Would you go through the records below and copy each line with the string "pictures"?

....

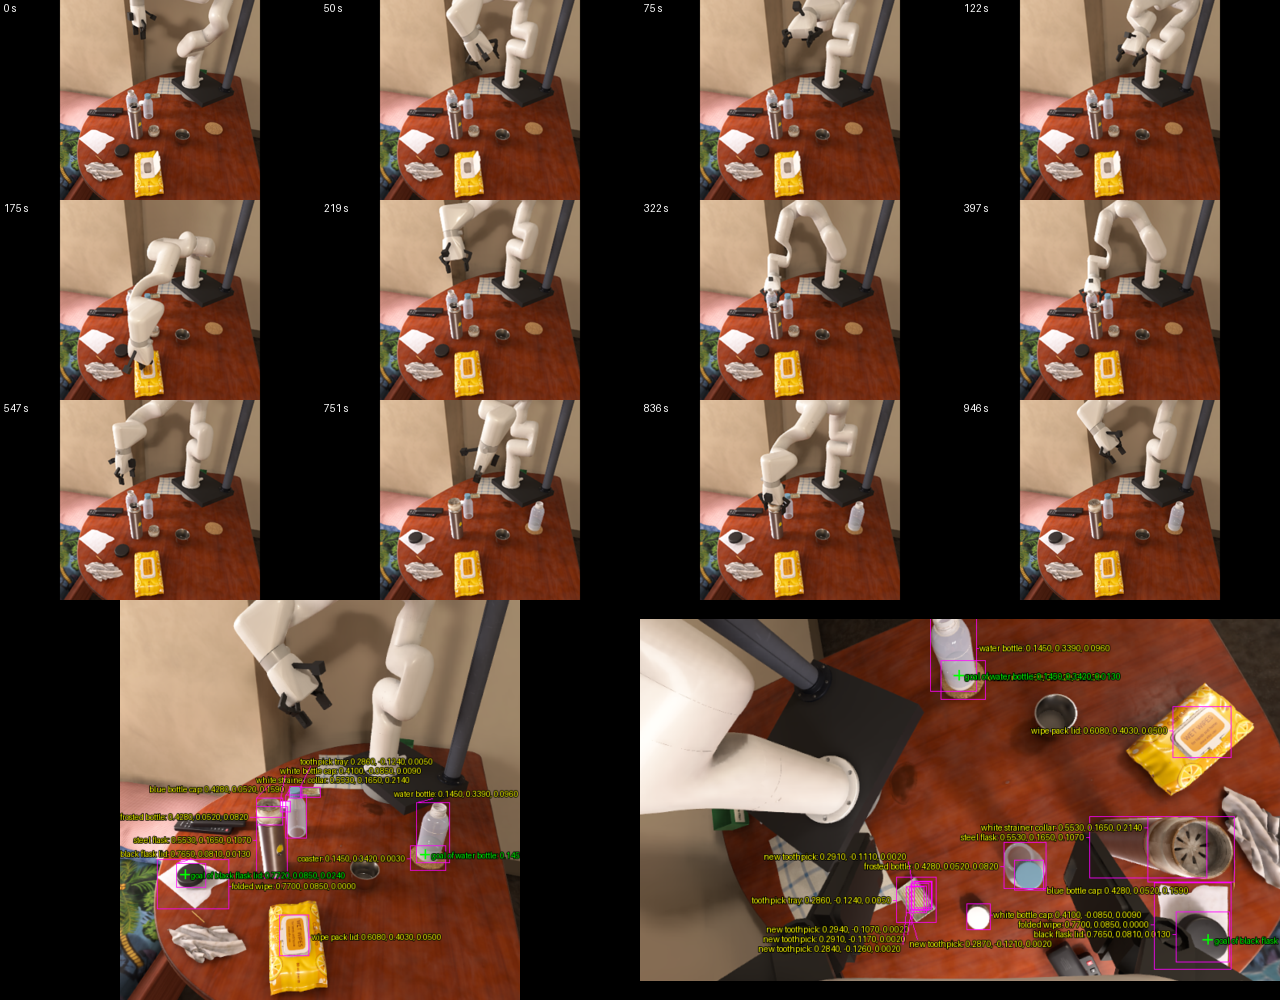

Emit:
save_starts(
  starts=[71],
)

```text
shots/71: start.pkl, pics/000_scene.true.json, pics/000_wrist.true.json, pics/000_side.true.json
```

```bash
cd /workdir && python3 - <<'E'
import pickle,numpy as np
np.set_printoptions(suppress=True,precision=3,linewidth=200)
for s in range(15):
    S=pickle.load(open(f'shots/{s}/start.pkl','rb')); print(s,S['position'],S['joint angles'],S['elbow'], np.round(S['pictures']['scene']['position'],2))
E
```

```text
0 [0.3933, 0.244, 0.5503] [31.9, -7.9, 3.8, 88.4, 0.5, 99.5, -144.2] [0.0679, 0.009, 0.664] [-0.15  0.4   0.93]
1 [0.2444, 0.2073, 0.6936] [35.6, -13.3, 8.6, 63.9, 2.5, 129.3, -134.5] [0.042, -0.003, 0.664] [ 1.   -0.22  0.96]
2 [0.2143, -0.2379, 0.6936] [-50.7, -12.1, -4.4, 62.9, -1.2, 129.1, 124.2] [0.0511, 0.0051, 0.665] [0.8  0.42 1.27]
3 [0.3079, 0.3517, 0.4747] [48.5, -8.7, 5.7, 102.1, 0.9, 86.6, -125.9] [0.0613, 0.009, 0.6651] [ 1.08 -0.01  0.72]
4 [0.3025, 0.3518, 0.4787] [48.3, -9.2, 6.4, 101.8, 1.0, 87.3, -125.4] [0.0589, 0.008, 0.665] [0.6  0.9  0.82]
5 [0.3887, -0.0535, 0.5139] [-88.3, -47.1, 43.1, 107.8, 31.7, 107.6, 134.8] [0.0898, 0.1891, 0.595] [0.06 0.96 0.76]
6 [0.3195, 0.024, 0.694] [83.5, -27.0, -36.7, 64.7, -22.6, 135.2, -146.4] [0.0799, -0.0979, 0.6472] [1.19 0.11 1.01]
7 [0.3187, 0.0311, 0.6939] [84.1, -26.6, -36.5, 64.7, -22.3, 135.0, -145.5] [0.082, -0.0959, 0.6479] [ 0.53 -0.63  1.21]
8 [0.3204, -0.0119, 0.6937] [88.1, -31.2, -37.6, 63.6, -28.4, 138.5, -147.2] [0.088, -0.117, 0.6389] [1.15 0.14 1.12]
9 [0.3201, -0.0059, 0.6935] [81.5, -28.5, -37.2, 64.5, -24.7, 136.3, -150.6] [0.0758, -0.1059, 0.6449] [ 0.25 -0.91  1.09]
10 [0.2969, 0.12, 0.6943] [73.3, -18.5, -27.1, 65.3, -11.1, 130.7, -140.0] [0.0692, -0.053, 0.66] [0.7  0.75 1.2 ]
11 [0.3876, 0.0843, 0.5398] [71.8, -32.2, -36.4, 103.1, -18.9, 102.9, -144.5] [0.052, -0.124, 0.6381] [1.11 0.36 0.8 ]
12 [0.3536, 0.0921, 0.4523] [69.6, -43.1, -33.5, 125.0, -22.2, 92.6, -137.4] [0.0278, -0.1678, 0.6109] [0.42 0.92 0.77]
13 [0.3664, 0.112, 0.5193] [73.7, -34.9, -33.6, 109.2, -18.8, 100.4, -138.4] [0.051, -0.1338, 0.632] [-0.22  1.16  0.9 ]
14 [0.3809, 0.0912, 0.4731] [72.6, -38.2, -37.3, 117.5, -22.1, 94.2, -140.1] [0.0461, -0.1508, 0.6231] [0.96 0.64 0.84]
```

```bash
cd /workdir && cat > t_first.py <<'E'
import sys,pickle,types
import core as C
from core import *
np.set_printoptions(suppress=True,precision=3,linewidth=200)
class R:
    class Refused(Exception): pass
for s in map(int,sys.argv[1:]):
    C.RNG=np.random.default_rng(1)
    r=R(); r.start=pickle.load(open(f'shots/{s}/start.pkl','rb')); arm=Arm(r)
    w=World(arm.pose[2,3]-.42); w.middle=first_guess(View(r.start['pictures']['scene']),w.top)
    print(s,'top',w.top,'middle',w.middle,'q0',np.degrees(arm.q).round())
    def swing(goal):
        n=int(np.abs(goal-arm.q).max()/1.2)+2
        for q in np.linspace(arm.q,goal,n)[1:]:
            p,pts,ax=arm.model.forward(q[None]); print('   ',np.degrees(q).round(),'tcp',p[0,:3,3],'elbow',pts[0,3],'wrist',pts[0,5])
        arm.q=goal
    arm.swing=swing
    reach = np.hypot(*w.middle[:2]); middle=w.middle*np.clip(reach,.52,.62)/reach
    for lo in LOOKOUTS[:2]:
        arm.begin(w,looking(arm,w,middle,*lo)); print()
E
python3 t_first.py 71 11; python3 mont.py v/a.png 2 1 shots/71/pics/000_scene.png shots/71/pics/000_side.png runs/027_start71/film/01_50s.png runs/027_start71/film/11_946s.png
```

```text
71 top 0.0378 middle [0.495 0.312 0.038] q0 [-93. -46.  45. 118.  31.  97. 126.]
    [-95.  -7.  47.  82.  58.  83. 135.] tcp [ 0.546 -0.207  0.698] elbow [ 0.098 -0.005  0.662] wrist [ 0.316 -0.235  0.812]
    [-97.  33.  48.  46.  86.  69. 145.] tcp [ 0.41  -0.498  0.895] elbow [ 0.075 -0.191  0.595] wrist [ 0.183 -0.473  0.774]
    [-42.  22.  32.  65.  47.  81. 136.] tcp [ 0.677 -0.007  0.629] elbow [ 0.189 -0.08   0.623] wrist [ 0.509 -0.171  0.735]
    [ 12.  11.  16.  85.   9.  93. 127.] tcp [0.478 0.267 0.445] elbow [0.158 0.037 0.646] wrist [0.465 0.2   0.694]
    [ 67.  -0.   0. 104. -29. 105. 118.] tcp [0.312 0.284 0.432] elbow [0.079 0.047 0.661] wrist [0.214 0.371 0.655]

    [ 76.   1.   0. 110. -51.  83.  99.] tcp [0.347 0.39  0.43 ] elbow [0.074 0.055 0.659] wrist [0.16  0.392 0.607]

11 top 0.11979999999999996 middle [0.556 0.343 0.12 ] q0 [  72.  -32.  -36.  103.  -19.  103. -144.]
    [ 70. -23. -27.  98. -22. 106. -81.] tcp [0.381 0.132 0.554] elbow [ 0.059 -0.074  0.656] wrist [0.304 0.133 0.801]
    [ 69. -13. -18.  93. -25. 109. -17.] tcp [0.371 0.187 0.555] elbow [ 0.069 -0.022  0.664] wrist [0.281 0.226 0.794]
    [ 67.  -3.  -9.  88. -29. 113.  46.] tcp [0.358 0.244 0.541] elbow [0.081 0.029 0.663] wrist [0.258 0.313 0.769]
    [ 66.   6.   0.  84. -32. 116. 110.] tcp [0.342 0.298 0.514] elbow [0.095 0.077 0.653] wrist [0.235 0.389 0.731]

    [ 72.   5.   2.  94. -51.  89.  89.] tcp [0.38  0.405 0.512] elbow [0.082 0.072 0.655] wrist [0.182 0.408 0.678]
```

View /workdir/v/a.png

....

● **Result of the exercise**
    S=pickle.load(open(f'shots/{s}/start.pkl','rb')); print(s,S['position'],S['joint angles'],S['elbow'], np.round(S['pictures']['scene']['position'],2))
    w=World(arm.pose[2,3]-.42); w.middle=first_guess(View(r.start['pictures']['scene']),w.top)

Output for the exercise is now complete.